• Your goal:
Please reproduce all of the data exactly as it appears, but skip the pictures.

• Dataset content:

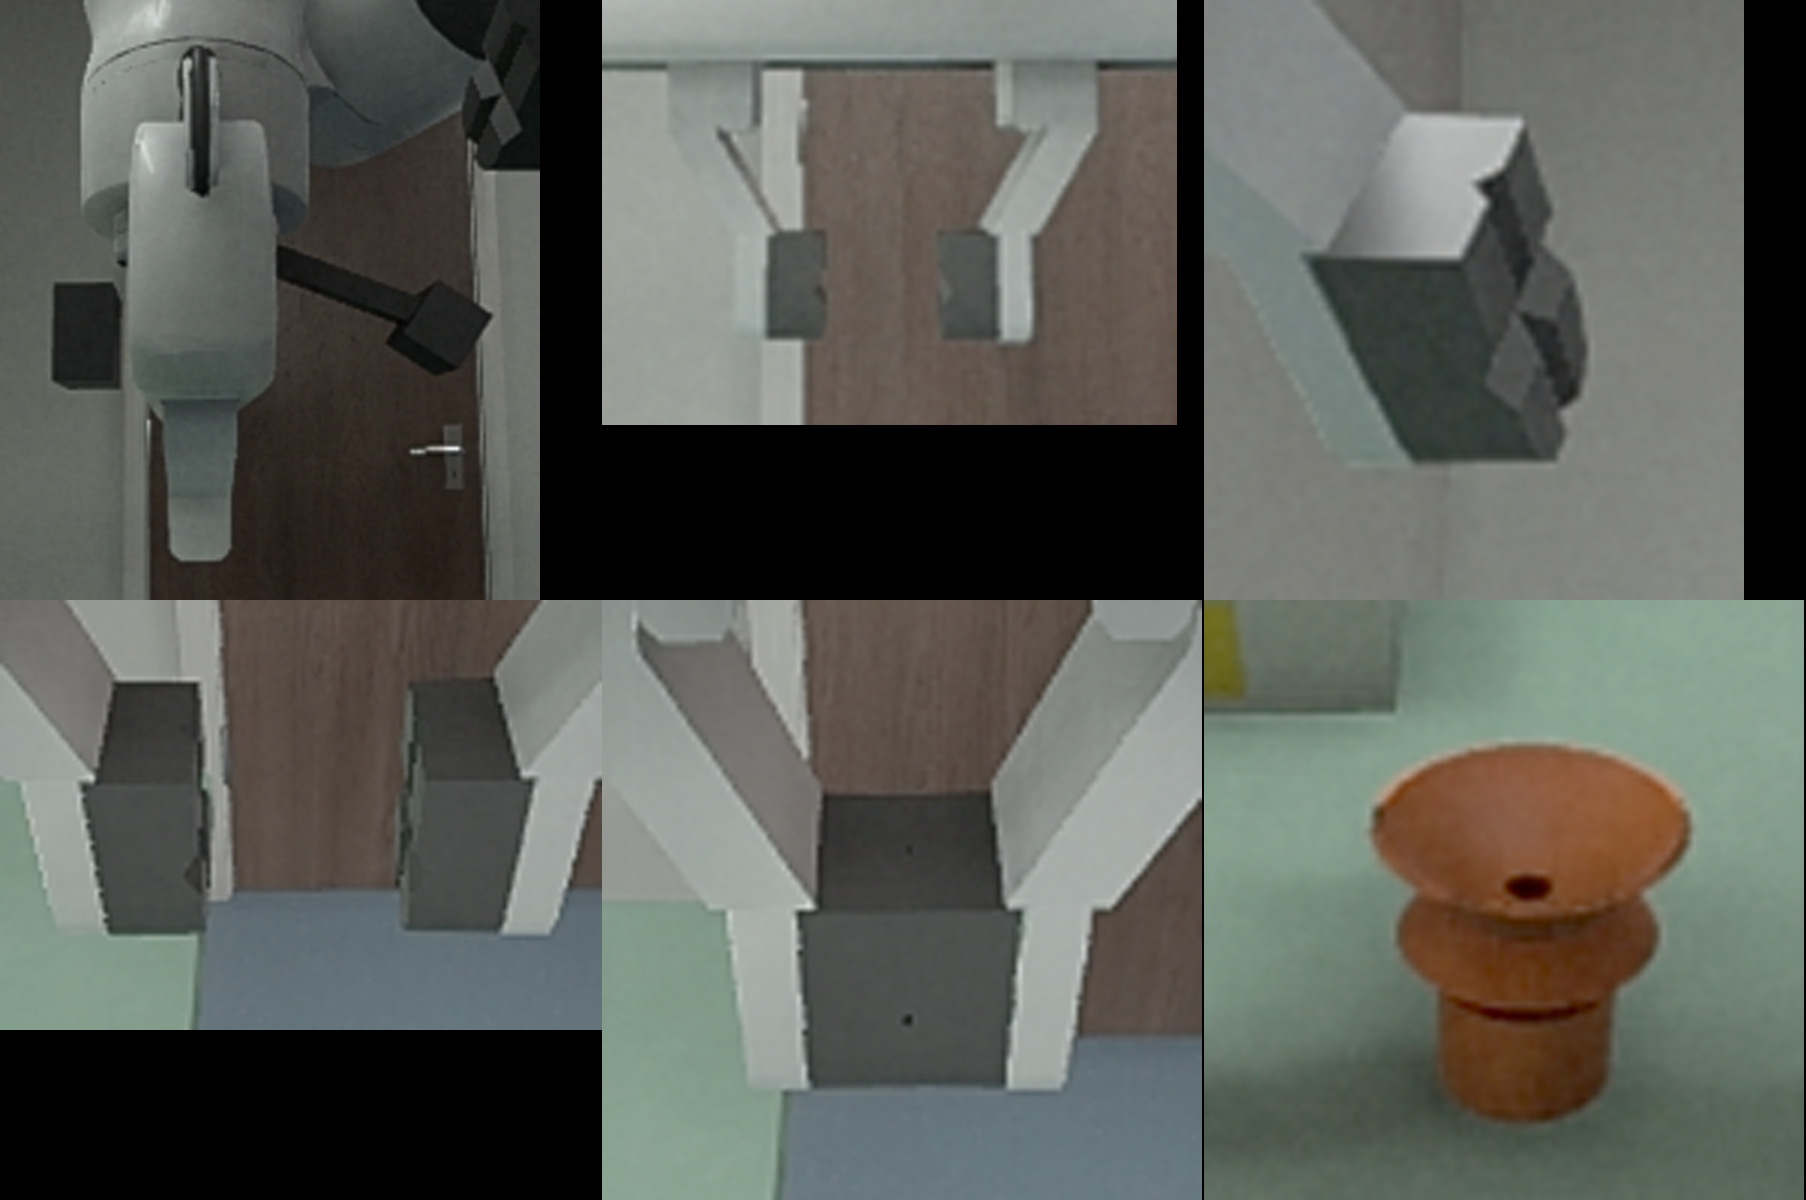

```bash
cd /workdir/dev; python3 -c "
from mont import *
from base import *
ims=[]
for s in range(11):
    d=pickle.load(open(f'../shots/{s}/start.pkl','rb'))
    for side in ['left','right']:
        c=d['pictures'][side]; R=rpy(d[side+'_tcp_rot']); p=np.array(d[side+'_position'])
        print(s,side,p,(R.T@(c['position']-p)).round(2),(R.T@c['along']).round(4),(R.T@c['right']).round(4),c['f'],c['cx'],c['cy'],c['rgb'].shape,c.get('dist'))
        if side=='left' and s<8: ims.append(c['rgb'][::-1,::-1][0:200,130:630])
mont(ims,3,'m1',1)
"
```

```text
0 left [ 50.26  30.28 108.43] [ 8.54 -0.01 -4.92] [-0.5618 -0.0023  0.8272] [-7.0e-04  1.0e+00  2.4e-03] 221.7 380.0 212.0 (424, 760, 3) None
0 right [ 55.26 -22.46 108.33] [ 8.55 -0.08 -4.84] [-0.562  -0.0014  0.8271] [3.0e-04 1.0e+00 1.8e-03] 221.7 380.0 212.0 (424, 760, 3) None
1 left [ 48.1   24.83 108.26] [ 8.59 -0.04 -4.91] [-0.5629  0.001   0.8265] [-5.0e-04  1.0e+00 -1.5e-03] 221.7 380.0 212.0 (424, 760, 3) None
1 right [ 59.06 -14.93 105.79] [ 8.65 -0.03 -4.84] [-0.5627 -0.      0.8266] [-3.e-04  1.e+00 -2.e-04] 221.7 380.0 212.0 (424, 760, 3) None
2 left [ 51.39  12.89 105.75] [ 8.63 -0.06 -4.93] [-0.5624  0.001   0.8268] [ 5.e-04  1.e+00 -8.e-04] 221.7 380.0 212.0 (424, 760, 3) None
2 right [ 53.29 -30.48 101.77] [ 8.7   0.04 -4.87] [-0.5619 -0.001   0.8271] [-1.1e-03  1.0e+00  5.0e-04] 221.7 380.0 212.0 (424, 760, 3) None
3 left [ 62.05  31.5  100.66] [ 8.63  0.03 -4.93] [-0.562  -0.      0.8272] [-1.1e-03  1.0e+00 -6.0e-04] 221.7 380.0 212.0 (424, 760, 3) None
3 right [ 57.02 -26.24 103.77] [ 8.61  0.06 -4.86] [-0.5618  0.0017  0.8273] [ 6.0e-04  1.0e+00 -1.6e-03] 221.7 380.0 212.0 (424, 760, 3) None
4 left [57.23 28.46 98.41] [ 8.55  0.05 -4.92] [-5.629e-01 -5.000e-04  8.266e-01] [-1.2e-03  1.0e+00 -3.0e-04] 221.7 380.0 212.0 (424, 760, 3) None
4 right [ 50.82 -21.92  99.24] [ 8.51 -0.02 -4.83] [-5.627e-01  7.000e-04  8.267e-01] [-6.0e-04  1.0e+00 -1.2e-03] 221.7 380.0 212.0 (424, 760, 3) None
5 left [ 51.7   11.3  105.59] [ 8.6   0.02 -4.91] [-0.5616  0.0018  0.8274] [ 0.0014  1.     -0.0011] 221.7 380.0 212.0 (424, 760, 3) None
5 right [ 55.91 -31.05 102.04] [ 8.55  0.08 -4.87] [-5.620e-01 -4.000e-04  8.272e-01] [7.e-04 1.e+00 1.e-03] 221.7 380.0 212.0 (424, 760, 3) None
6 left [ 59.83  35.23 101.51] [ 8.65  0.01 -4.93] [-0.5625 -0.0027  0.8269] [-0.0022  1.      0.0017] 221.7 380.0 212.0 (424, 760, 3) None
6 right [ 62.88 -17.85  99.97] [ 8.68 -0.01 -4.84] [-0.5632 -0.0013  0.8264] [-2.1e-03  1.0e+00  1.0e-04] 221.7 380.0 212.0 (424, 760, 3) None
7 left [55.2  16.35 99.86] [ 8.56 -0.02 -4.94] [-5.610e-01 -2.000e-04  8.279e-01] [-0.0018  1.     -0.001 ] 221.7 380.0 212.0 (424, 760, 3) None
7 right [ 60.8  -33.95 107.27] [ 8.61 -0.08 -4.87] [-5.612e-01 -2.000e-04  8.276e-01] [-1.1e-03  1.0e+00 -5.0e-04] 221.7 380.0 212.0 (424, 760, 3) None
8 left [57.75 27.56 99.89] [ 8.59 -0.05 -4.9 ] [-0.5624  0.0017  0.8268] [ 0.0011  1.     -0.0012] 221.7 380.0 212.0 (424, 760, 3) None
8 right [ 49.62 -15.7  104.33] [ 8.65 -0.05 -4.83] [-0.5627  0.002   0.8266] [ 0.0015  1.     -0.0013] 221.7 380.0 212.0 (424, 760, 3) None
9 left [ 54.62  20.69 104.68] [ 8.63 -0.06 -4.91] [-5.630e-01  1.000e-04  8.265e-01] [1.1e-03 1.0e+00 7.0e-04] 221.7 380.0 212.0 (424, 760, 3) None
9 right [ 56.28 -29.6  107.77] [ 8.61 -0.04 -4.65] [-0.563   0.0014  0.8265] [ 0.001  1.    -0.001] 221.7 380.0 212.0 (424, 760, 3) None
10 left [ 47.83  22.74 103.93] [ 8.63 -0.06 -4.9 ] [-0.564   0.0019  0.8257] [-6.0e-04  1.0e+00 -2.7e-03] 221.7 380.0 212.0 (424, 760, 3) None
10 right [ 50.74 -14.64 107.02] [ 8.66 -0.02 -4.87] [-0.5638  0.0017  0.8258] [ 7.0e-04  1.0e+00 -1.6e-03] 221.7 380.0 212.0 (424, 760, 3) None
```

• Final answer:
```bash
cd /workdir/dev; python3 -c "
from mont import *
from base import *
ims=[]
for s in range(11):
    d=pickle.load(open(f'../shots/{s}/start.pkl','rb'))
    for side in ['left','right']:
        c=d['pictures'][side]; R=rpy(d[side+'_tcp_rot']); p=np.array(d[side+'_position'])
        print(s,side,p,(R.T@(c['position']-p)).round(2),(R.T@c['along']).round(4),(R.T@c['right']).round(4),c['f'],c['cx'],c['cy'],c['rgb'].shape,c.get('dist'))
        if side=='left' and s<8: ims.append(c['rgb'][::-1,::-1][0:200,130:630])
mont(ims,3,'m1',1)
"
```

```text
0 left [ 50.26  30.28 108.43] [ 8.54 -0.01 -4.92] [-0.5618 -0.0023  0.8272] [-7.0e-04  1.0e+00  2.4e-03] 221.7 380.0 212.0 (424, 760, 3) None
0 right [ 55.26 -22.46 108.33] [ 8.55 -0.08 -4.84] [-0.562  -0.0014  0.8271] [3.0e-04 1.0e+00 1.8e-03] 221.7 380.0 212.0 (424, 760, 3) None
1 left [ 48.1   24.83 108.26] [ 8.59 -0.04 -4.91] [-0.5629  0.001   0.8265] [-5.0e-04  1.0e+00 -1.5e-03] 221.7 380.0 212.0 (424, 760, 3) None
1 right [ 59.06 -14.93 105.79] [ 8.65 -0.03 -4.84] [-0.5627 -0.      0.8266] [-3.e-04  1.e+00 -2.e-04] 221.7 380.0 212.0 (424, 760, 3) None
2 left [ 51.39  12.89 105.75] [ 8.63 -0.06 -4.93] [-0.5624  0.001   0.8268] [ 5.e-04  1.e+00 -8.e-04] 221.7 380.0 212.0 (424, 760, 3) None
2 right [ 53.29 -30.48 101.77] [ 8.7   0.04 -4.87] [-0.5619 -0.001   0.8271] [-1.1e-03  1.0e+00  5.0e-04] 221.7 380.0 212.0 (424, 760, 3) None
3 left [ 62.05  31.5  100.66] [ 8.63  0.03 -4.93] [-0.562  -0.      0.8272] [-1.1e-03  1.0e+00 -6.0e-04] 221.7 380.0 212.0 (424, 760, 3) None
3 right [ 57.02 -26.24 103.77] [ 8.61  0.06 -4.86] [-0.5618  0.0017  0.8273] [ 6.0e-04  1.0e+00 -1.6e-03] 221.7 380.0 212.0 (424, 760, 3) None
4 left [57.23 28.46 98.41] [ 8.55  0.05 -4.92] [-5.629e-01 -5.000e-04  8.266e-01] [-1.2e-03  1.0e+00 -3.0e-04] 221.7 380.0 212.0 (424, 760, 3) None
4 right [ 50.82 -21.92  99.24] [ 8.51 -0.02 -4.83] [-5.627e-01  7.000e-04  8.267e-01] [-6.0e-04  1.0e+00 -1.2e-03] 221.7 380.0 212.0 (424, 760, 3) None
5 left [ 51.7   11.3  105.59] [ 8.6   0.02 -4.91] [-0.5616  0.0018  0.8274] [ 0.0014  1.     -0.0011] 221.7 380.0 212.0 (424, 760, 3) None
5 right [ 55.91 -31.05 102.04] [ 8.55  0.08 -4.87] [-5.620e-01 -4.000e-04  8.272e-01] [7.e-04 1.e+00 1.e-03] 221.7 380.0 212.0 (424, 760, 3) None
6 left [ 59.83  35.23 101.51] [ 8.65  0.01 -4.93] [-0.5625 -0.0027  0.8269] [-0.0022  1.      0.0017] 221.7 380.0 212.0 (424, 760, 3) None
6 right [ 62.88 -17.85  99.97] [ 8.68 -0.01 -4.84] [-0.5632 -0.0013  0.8264] [-2.1e-03  1.0e+00  1.0e-04] 221.7 380.0 212.0 (424, 760, 3) None
7 left [55.2  16.35 99.86] [ 8.56 -0.02 -4.94] [-5.610e-01 -2.000e-04  8.279e-01] [-0.0018  1.     -0.001 ] 221.7 380.0 212.0 (424, 760, 3) None
7 right [ 60.8  -33.95 107.27] [ 8.61 -0.08 -4.87] [-5.612e-01 -2.000e-04  8.276e-01] [-1.1e-03  1.0e+00 -5.0e-04] 221.7 380.0 212.0 (424, 760, 3) None
8 left [57.75 27.56 99.89] [ 8.59 -0.05 -4.9 ] [-0.5624  0.0017  0.8268] [ 0.0011  1.     -0.0012] 221.7 380.0 212.0 (424, 760, 3) None
8 right [ 49.62 -15.7  104.33] [ 8.65 -0.05 -4.83] [-0.5627  0.002   0.8266] [ 0.0015  1.     -0.0013] 221.7 380.0 212.0 (424, 760, 3) None
9 left [ 54.62  20.69 104.68] [ 8.63 -0.06 -4.91] [-5.630e-01  1.000e-04  8.265e-01] [1.1e-03 1.0e+00 7.0e-04] 221.7 380.0 212.0 (424, 760, 3) None
9 right [ 56.28 -29.6  107.77] [ 8.61 -0.04 -4.65] [-0.563   0.0014  0.8265] [ 0.001  1.    -0.001] 221.7 380.0 212.0 (424, 760, 3) None
10 left [ 47.83  22.74 103.93] [ 8.63 -0.06 -4.9 ] [-0.564   0.0019  0.8257] [-6.0e-04  1.0e+00 -2.7e-03] 221.7 380.0 212.0 (424, 760, 3) None
10 right [ 50.74 -14.64 107.02] [ 8.66 -0.02 -4.87] [-0.5638  0.0017  0.8258] [ 7.0e-04  1.0e+00 -1.6e-03] 221.7 380.0 212.0 (424, 760, 3) None
```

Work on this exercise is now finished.